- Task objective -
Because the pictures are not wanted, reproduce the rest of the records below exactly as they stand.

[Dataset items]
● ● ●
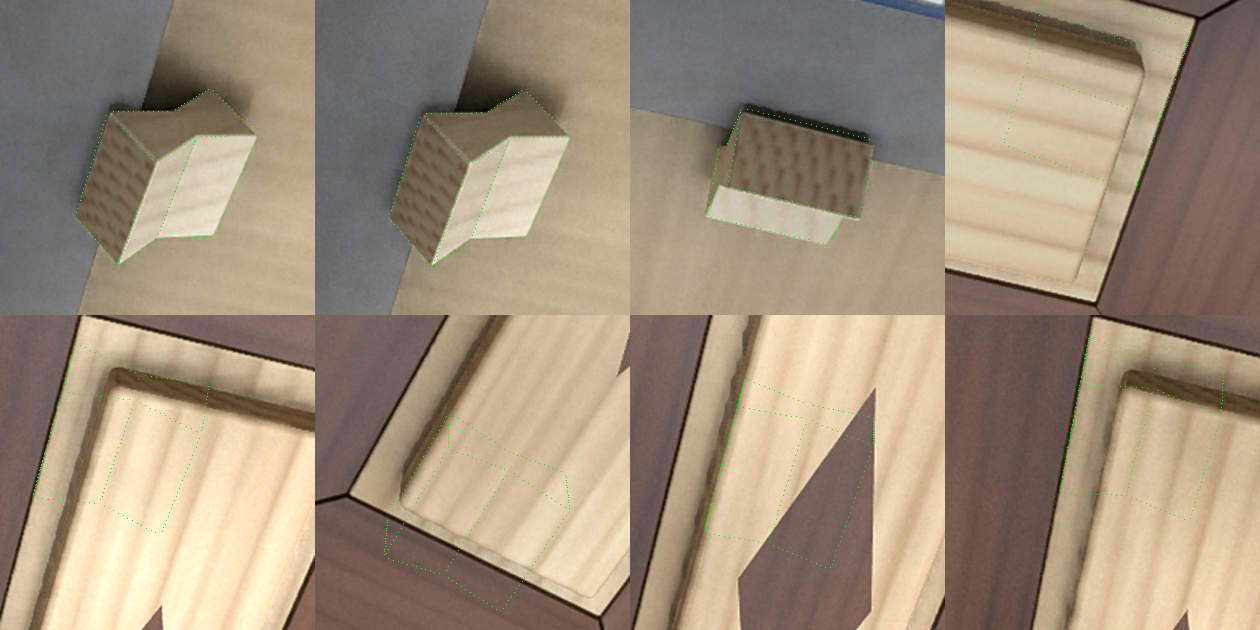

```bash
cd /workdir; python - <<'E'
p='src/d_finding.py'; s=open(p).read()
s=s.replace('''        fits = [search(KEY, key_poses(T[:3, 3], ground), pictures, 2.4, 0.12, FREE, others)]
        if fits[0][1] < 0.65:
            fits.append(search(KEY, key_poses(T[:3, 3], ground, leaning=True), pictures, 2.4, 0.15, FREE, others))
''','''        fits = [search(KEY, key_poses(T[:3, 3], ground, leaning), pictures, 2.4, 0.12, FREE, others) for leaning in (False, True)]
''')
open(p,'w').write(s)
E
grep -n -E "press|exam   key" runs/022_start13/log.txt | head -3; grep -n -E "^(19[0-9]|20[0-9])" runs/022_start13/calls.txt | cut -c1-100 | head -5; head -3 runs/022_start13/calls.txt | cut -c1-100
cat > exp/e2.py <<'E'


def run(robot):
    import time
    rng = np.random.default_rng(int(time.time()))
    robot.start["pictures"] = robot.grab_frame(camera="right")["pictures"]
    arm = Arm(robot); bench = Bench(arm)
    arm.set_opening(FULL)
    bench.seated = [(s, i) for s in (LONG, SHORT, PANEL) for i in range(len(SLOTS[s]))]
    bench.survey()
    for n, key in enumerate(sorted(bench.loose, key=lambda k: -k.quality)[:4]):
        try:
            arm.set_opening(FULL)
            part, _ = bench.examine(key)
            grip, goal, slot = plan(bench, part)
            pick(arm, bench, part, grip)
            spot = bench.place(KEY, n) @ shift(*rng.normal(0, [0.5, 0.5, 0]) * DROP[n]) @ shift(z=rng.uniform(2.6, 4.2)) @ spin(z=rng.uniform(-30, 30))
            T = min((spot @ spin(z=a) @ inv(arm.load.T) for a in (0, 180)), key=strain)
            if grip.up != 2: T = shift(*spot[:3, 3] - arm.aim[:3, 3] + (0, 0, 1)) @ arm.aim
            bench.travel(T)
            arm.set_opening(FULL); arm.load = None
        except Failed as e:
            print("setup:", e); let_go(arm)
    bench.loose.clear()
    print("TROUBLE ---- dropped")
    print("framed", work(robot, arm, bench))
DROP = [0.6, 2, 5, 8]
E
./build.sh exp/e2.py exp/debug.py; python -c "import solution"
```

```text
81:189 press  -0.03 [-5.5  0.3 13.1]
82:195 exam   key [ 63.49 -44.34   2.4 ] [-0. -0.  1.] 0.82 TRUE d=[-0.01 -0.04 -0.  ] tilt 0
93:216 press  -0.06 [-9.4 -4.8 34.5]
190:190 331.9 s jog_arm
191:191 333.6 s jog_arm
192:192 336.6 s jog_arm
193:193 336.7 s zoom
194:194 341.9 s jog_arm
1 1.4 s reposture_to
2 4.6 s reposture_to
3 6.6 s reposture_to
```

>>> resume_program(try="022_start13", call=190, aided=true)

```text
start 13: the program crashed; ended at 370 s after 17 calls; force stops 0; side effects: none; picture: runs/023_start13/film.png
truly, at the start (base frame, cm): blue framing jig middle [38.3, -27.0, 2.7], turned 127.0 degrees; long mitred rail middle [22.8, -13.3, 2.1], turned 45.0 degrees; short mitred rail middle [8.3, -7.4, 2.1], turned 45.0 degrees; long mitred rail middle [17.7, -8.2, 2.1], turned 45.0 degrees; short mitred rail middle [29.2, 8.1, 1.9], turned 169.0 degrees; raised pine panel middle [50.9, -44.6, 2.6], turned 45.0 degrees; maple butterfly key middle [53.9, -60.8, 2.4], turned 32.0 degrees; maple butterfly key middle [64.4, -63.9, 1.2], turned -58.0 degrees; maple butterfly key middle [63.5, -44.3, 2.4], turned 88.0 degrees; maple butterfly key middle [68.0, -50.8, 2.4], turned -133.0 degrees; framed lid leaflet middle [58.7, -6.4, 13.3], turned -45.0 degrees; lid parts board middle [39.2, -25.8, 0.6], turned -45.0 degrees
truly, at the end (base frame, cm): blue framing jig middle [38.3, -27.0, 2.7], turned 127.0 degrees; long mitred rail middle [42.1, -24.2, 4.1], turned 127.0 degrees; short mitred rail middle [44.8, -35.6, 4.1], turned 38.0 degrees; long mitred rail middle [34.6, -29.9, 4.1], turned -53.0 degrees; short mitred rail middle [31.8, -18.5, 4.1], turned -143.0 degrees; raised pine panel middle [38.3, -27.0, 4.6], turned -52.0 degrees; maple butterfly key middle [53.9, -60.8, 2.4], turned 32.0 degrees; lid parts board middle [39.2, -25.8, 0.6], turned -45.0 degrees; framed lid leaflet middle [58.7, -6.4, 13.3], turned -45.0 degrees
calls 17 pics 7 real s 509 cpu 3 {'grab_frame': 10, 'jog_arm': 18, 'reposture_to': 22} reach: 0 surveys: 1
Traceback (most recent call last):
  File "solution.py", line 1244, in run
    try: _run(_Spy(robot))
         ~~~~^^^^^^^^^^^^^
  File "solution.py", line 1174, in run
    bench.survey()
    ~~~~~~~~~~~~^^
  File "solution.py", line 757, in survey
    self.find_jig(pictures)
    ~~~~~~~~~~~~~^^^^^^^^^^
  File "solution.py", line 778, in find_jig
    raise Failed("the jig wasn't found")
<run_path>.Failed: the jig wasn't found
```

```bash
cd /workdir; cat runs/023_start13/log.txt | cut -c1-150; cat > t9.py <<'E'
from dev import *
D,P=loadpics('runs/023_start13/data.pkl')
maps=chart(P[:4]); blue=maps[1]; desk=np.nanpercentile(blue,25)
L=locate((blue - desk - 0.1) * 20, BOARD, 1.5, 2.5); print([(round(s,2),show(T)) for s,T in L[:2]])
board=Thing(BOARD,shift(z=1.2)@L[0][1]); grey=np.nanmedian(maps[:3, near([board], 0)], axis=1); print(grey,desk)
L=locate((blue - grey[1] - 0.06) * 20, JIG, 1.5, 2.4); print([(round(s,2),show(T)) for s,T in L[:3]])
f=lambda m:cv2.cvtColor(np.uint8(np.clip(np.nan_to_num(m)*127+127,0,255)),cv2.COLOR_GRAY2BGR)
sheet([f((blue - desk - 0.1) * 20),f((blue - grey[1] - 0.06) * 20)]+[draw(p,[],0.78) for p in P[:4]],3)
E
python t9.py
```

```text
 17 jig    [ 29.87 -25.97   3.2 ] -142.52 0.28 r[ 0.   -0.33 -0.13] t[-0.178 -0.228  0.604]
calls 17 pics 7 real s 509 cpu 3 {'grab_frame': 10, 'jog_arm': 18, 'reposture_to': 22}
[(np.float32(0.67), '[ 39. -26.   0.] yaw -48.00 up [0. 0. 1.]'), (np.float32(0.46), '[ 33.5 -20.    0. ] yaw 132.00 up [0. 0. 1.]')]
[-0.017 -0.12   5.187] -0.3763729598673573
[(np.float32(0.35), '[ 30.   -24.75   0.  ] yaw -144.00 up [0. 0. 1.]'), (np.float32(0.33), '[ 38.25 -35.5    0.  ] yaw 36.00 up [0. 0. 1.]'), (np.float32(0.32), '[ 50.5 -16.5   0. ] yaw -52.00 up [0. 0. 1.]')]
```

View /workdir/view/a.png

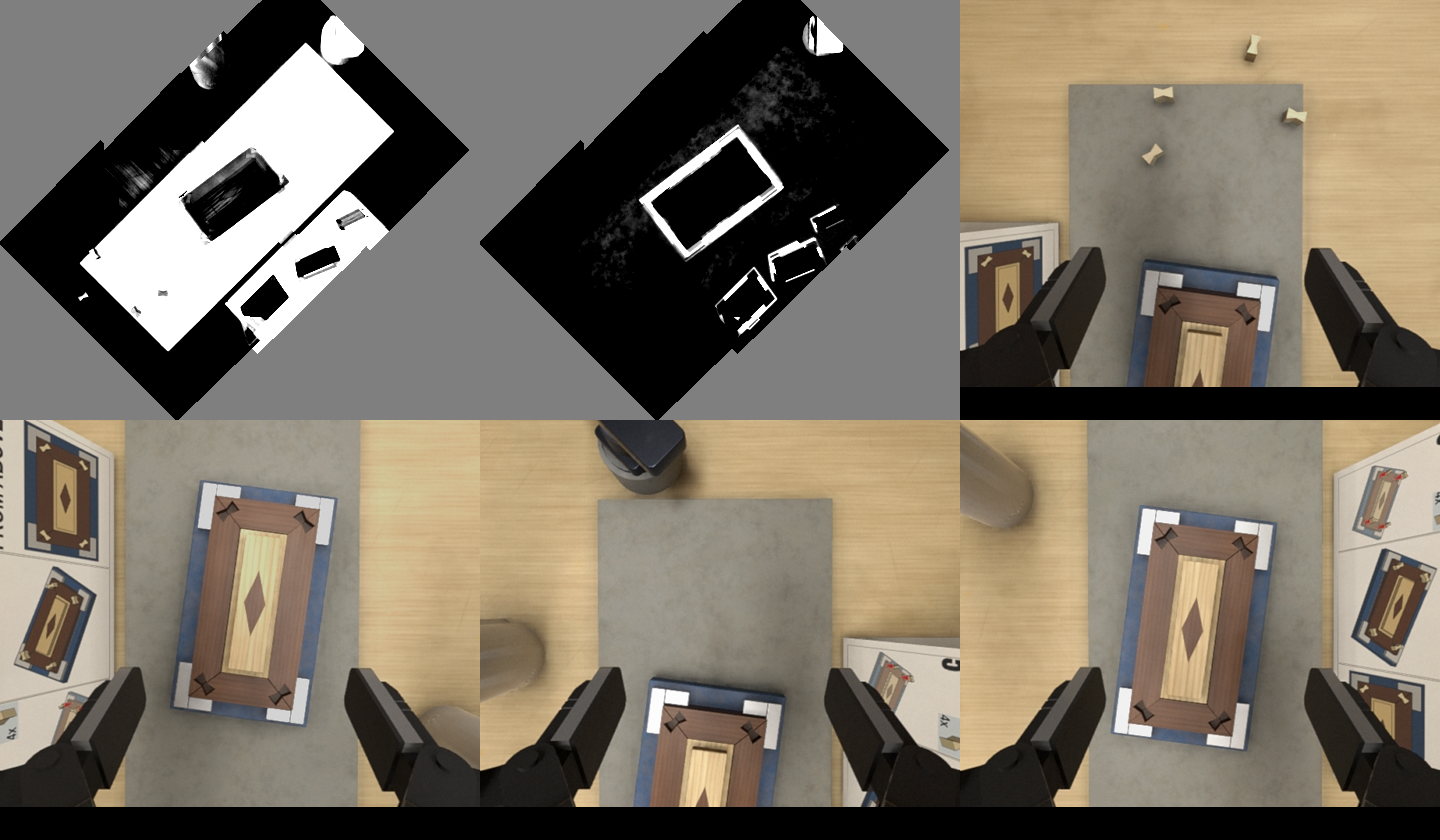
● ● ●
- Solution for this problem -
```bash
cd /workdir; python - <<'E'
p='src/d_finding.py'; s=open(p).read()
s=s.replace('''        fits = [search(KEY, key_poses(T[:3, 3], ground), pictures, 2.4, 0.12, FREE, others)]
        if fits[0][1] < 0.65:
            fits.append(search(KEY, key_poses(T[:3, 3], ground, leaning=True), pictures, 2.4, 0.15, FREE, others))
''','''        fits = [search(KEY, key_poses(T[:3, 3], ground, leaning), pictures, 2.4, 0.12, FREE, others) for leaning in (False, True)]
''')
open(p,'w').write(s)
E
grep -n -E "press|exam   key" runs/022_start13/log.txt | head -3; grep -n -E "^(19[0-9]|20[0-9])" runs/022_start13/calls.txt | cut -c1-100 | head -5; head -3 runs/022_start13/calls.txt | cut -c1-100
cat > exp/e2.py <<'E'


def run(robot):
    import time
    rng = np.random.default_rng(int(time.time()))
    robot.start["pictures"] = robot.grab_frame(camera="right")["pictures"]
    arm = Arm(robot); bench = Bench(arm)
    arm.set_opening(FULL)
    bench.seated = [(s, i) for s in (LONG, SHORT, PANEL) for i in range(len(SLOTS[s]))]
    bench.survey()
    for n, key in enumerate(sorted(bench.loose, key=lambda k: -k.quality)[:4]):
        try:
            arm.set_opening(FULL)
            part, _ = bench.examine(key)
            grip, goal, slot = plan(bench, part)
            pick(arm, bench, part, grip)
            spot = bench.place(KEY, n) @ shift(*rng.normal(0, [0.5, 0.5, 0]) * DROP[n]) @ shift(z=rng.uniform(2.6, 4.2)) @ spin(z=rng.uniform(-30, 30))
            T = min((spot @ spin(z=a) @ inv(arm.load.T) for a in (0, 180)), key=strain)
            if grip.up != 2: T = shift(*spot[:3, 3] - arm.aim[:3, 3] + (0, 0, 1)) @ arm.aim
            bench.travel(T)
            arm.set_opening(FULL); arm.load = None
        except Failed as e:
            print("setup:", e); let_go(arm)
    bench.loose.clear()
    print("TROUBLE ---- dropped")
    print("framed", work(robot, arm, bench))
DROP = [0.6, 2, 5, 8]
E
./build.sh exp/e2.py exp/debug.py; python -c "import solution"
```

```text
81:189 press  -0.03 [-5.5  0.3 13.1]
82:195 exam   key [ 63.49 -44.34   2.4 ] [-0. -0.  1.] 0.82 TRUE d=[-0.01 -0.04 -0.  ] tilt 0
93:216 press  -0.06 [-9.4 -4.8 34.5]
190:190 331.9 s jog_arm
191:191 333.6 s jog_arm
192:192 336.6 s jog_arm
193:193 336.7 s zoom
194:194 341.9 s jog_arm
1 1.4 s reposture_to
2 4.6 s reposture_to
3 6.6 s reposture_to
```

>>> resume_program(try="022_start13", call=190, aided=true)

```text
start 13: the program crashed; ended at 370 s after 17 calls; force stops 0; side effects: none; picture: runs/023_start13/film.png
truly, at the start (base frame, cm): blue framing jig middle [38.3, -27.0, 2.7], turned 127.0 degrees; long mitred rail middle [22.8, -13.3, 2.1], turned 45.0 degrees; short mitred rail middle [8.3, -7.4, 2.1], turned 45.0 degrees; long mitred rail middle [17.7, -8.2, 2.1], turned 45.0 degrees; short mitred rail middle [29.2, 8.1, 1.9], turned 169.0 degrees; raised pine panel middle [50.9, -44.6, 2.6], turned 45.0 degrees; maple butterfly key middle [53.9, -60.8, 2.4], turned 32.0 degrees; maple butterfly key middle [64.4, -63.9, 1.2], turned -58.0 degrees; maple butterfly key middle [63.5, -44.3, 2.4], turned 88.0 degrees; maple butterfly key middle [68.0, -50.8, 2.4], turned -133.0 degrees; framed lid leaflet middle [58.7, -6.4, 13.3], turned -45.0 degrees; lid parts board middle [39.2, -25.8, 0.6], turned -45.0 degrees
truly, at the end (base frame, cm): blue framing jig middle [38.3, -27.0, 2.7], turned 127.0 degrees; long mitred rail middle [42.1, -24.2, 4.1], turned 127.0 degrees; short mitred rail middle [44.8, -35.6, 4.1], turned 38.0 degrees; long mitred rail middle [34.6, -29.9, 4.1], turned -53.0 degrees; short mitred rail middle [31.8, -18.5, 4.1], turned -143.0 degrees; raised pine panel middle [38.3, -27.0, 4.6], turned -52.0 degrees; maple butterfly key middle [53.9, -60.8, 2.4], turned 32.0 degrees; lid parts board middle [39.2, -25.8, 0.6], turned -45.0 degrees; framed lid leaflet middle [58.7, -6.4, 13.3], turned -45.0 degrees
calls 17 pics 7 real s 509 cpu 3 {'grab_frame': 10, 'jog_arm': 18, 'reposture_to': 22} reach: 0 surveys: 1
Traceback (most recent call last):
  File "solution.py", line 1244, in run
    try: _run(_Spy(robot))
         ~~~~^^^^^^^^^^^^^
  File "solution.py", line 1174, in run
    bench.survey()
    ~~~~~~~~~~~~^^
  File "solution.py", line 757, in survey
    self.find_jig(pictures)
    ~~~~~~~~~~~~~^^^^^^^^^^
  File "solution.py", line 778, in find_jig
    raise Failed("the jig wasn't found")
<run_path>.Failed: the jig wasn't found
```

```bash
cd /workdir; cat runs/023_start13/log.txt | cut -c1-150; cat > t9.py <<'E'
from dev import *
D,P=loadpics('runs/023_start13/data.pkl')
maps=chart(P[:4]); blue=maps[1]; desk=np.nanpercentile(blue,25)
L=locate((blue - desk - 0.1) * 20, BOARD, 1.5, 2.5); print([(round(s,2),show(T)) for s,T in L[:2]])
board=Thing(BOARD,shift(z=1.2)@L[0][1]); grey=np.nanmedian(maps[:3, near([board], 0)], axis=1); print(grey,desk)
L=locate((blue - grey[1] - 0.06) * 20, JIG, 1.5, 2.4); print([(round(s,2),show(T)) for s,T in L[:3]])
f=lambda m:cv2.cvtColor(np.uint8(np.clip(np.nan_to_num(m)*127+127,0,255)),cv2.COLOR_GRAY2BGR)
sheet([f((blue - desk - 0.1) * 20),f((blue - grey[1] - 0.06) * 20)]+[draw(p,[],0.78) for p in P[:4]],3)
E
python t9.py
```

```text
 17 jig    [ 29.87 -25.97   3.2 ] -142.52 0.28 r[ 0.   -0.33 -0.13] t[-0.178 -0.228  0.604]
calls 17 pics 7 real s 509 cpu 3 {'grab_frame': 10, 'jog_arm': 18, 'reposture_to': 22}
[(np.float32(0.67), '[ 39. -26.   0.] yaw -48.00 up [0. 0. 1.]'), (np.float32(0.46), '[ 33.5 -20.    0. ] yaw 132.00 up [0. 0. 1.]')]
[-0.017 -0.12   5.187] -0.3763729598673573
[(np.float32(0.35), '[ 30.   -24.75   0.  ] yaw -144.00 up [0. 0. 1.]'), (np.float32(0.33), '[ 38.25 -35.5    0.  ] yaw 36.00 up [0. 0. 1.]'), (np.float32(0.32), '[ 50.5 -16.5   0. ] yaw -52.00 up [0. 0. 1.]')]
```

View /workdir/view/a.png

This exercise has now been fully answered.